Ну что ж, вряд ли писака мог сочинить что-нибудь похлеще. Я почувствовал себя конченым человеком. Скромная должность судебного исполнителя где-нибудь в провинции виделась мне как предел мечтаний. У меня были сомнения, нанимает ли конголезское правительство способных полицейских: ведь я знал французский, а это несомненное преимущество.
Я вздрогнул, очнувшись от своих скорбных мыслей, и обнаружил, что мы уже давно стоим перед патологоанатомическим отделением. Н-да, похоронные мечты, подумал я. Палму сидел рядом со мной с непроницаемым лицом, сложив руки на груди, а Кокки скромно глядел в пол.
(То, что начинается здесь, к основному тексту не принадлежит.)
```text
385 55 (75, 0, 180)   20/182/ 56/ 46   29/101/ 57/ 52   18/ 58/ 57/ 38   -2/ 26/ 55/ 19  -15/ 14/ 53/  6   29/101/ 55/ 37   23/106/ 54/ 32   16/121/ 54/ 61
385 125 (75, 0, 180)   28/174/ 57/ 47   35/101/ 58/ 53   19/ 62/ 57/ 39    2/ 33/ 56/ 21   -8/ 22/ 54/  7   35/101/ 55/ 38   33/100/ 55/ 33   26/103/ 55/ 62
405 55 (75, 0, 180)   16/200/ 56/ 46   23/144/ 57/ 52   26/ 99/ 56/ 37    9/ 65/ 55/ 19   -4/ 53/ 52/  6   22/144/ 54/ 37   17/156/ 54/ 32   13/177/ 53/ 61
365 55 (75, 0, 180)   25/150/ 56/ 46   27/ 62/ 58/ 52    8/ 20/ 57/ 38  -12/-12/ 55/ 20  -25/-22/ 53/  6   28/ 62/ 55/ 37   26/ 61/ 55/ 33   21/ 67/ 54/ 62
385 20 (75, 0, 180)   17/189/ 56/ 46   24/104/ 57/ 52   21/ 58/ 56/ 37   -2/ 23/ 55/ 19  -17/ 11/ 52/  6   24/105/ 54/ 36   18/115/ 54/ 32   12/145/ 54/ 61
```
Заметив, что я закончил чтение, Палму сказал:
— К счастью, это не попало на первую полосу. Наверно, по техническим причинам. Но ничего, завтра ты услышишь еще не такое. — И он многообещающе покивал головой. — В воскресных газетах. Передовицы, читательские письма…
Я перевел дух.
— Потому что нет настоящего сотрудничества, — с горечью сказал я. — Я ли не призывал к этому! Боже милостивый, да если бы передо мной лежал рапорт дорожно-транспортной группы, где было бы сказано, что в считанных метрах от этого места врезалась в дерево угнанная машина, то, уж наверно, я сложил бы один плюс один и начал бы принимать меры.
— Неужели? — Палму иронически посмотрел на меня.
Но сейчас его насмешки меня не трогали.
— Сотрудничество! — с унылым упорством повторил я. — Но нет. Вещь нереальная. Восток есть восток, а запад есть запад, и им никогда не сойтись.
— Ну, не стоит примешивать сюда большую политику, — ехидно заметил Палму и начал неуклюже вылезать из машины, кряхтя от боли — ревматизм в колене давал себя знать.